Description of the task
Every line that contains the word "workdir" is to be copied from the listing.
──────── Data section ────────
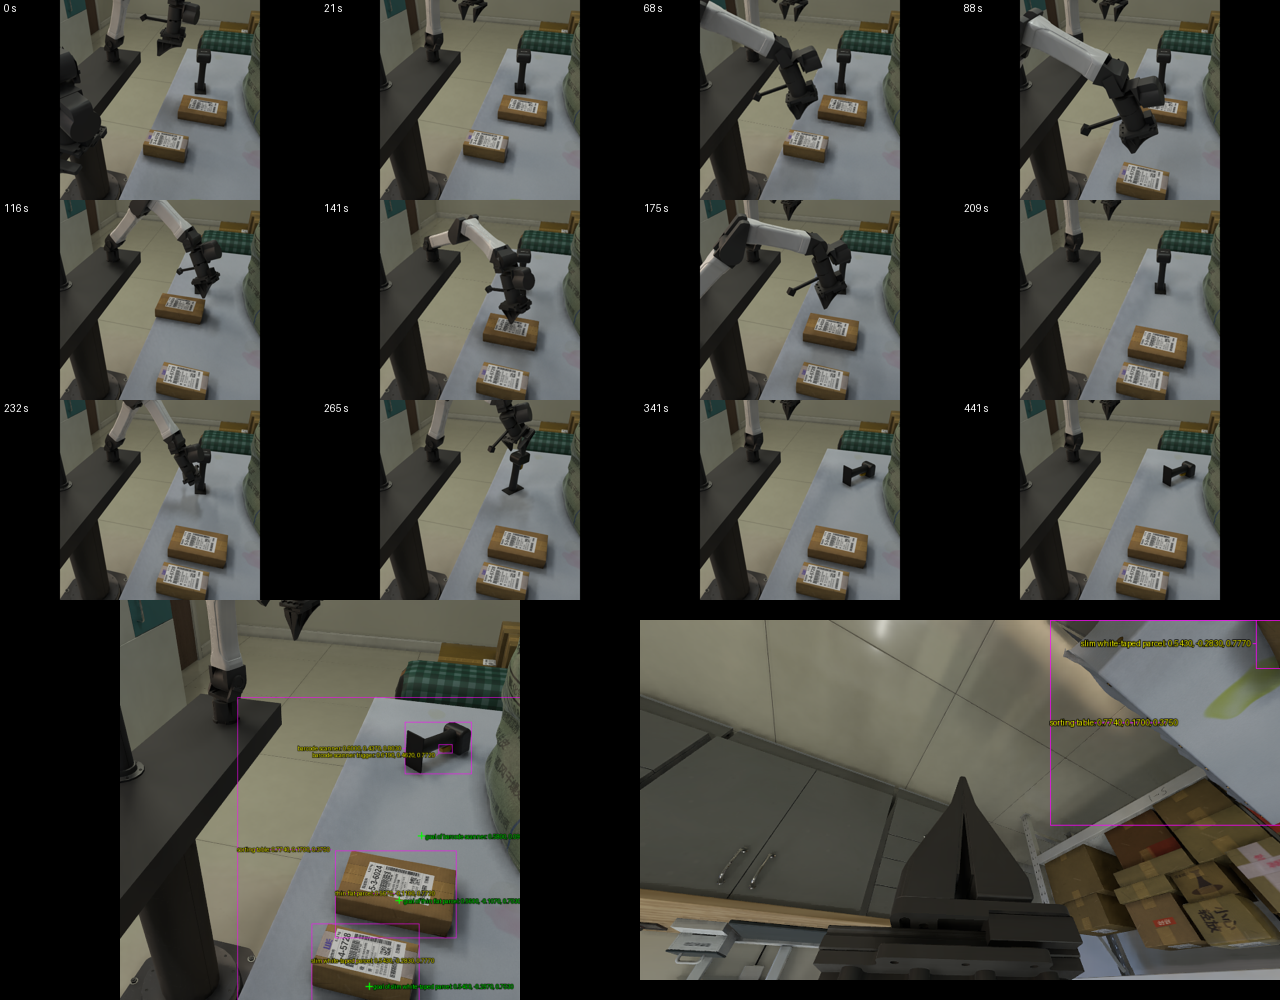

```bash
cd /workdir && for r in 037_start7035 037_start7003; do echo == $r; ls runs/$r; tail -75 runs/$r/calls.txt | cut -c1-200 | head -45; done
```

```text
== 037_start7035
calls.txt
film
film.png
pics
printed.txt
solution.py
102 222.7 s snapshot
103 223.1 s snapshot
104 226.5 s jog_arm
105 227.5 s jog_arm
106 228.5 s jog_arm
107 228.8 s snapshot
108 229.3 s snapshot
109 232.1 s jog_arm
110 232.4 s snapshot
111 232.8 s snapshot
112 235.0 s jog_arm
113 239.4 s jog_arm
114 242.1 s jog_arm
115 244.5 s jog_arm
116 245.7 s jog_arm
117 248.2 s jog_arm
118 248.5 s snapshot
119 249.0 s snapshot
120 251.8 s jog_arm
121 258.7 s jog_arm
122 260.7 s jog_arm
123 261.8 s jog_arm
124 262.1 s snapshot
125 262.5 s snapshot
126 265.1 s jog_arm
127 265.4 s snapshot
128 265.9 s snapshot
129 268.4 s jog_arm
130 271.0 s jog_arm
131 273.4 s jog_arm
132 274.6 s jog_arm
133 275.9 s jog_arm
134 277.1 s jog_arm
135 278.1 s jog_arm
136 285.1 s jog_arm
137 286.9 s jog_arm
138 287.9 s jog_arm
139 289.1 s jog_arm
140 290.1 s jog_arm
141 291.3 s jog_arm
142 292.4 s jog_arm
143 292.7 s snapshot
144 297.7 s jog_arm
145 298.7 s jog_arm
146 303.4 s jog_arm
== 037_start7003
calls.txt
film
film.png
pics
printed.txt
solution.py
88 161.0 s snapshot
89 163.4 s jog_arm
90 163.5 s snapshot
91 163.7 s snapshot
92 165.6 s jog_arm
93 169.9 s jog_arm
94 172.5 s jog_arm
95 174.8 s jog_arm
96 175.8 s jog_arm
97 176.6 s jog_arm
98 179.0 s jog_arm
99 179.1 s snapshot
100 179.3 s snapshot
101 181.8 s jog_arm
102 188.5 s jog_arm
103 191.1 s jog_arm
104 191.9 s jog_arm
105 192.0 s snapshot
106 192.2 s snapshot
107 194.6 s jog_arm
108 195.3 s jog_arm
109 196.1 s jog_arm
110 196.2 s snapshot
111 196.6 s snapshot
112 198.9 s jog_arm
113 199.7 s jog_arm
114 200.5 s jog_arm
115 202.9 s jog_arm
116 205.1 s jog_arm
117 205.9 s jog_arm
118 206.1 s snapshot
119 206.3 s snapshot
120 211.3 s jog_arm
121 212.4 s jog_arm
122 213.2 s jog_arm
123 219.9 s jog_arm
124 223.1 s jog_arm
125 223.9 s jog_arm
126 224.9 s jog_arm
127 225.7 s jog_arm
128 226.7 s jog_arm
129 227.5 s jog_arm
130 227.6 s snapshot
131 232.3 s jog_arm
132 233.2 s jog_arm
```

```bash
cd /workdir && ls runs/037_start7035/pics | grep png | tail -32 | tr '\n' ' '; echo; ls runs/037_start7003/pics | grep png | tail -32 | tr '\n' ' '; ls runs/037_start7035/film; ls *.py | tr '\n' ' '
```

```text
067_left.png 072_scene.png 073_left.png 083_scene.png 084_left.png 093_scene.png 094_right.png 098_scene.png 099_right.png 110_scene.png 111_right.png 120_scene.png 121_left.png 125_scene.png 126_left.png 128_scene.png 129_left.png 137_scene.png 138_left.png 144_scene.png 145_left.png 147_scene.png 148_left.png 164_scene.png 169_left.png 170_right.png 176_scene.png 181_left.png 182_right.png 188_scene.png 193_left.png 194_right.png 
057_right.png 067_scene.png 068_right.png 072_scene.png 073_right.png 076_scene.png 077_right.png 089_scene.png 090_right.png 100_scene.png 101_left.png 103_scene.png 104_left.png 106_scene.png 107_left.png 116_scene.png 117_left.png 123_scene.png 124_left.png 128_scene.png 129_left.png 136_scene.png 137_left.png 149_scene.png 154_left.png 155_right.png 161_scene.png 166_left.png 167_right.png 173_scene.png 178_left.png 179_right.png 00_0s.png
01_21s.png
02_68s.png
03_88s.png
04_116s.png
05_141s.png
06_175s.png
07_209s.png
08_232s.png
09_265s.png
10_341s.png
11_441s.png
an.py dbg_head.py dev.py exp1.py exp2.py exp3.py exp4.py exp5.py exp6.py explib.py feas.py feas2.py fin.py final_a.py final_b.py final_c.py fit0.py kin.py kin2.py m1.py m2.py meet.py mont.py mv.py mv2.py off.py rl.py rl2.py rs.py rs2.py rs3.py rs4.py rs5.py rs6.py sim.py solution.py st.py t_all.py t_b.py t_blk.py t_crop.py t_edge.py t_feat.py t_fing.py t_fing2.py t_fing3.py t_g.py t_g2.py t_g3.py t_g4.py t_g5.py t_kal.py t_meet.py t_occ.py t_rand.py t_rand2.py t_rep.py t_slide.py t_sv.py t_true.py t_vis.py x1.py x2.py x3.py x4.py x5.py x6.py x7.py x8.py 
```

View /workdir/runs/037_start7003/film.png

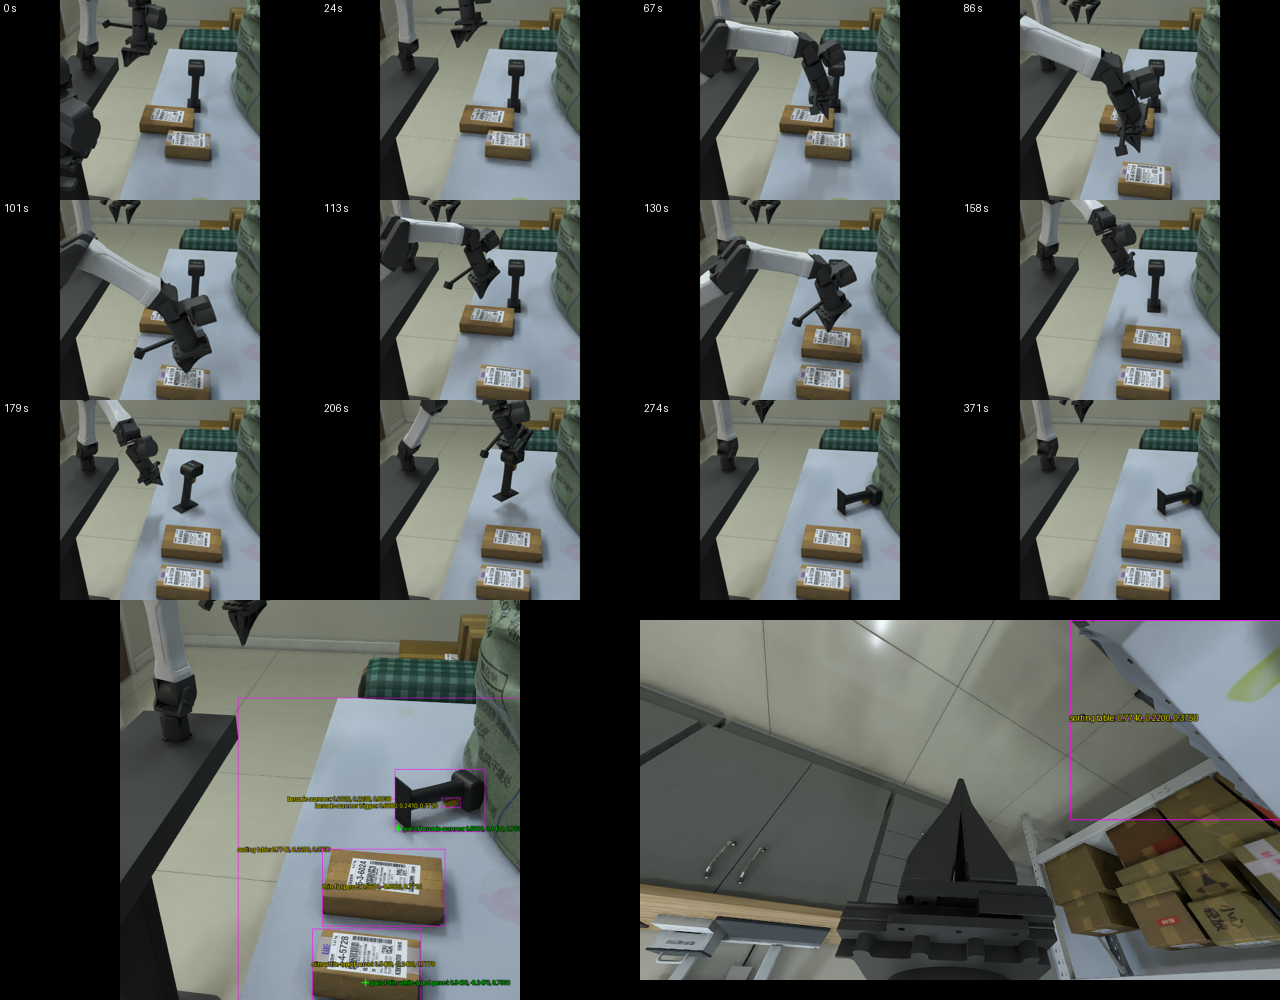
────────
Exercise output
cd /workdir && for r in 037_start7035 037_start7003; do echo == $r; ls runs/$r; tail -75 runs/$r/calls.txt | cut -c1-200 | head -45; done
cd /workdir && ls runs/037_start7035/pics | grep png | tail -32 | tr '\n' ' '; echo; ls runs/037_start7003/pics | grep png | tail -32 | tr '\n' ' '; ls runs/037_start7035/film; ls *.py | tr '\n' ' '
View /workdir/runs/037_start7003/film.png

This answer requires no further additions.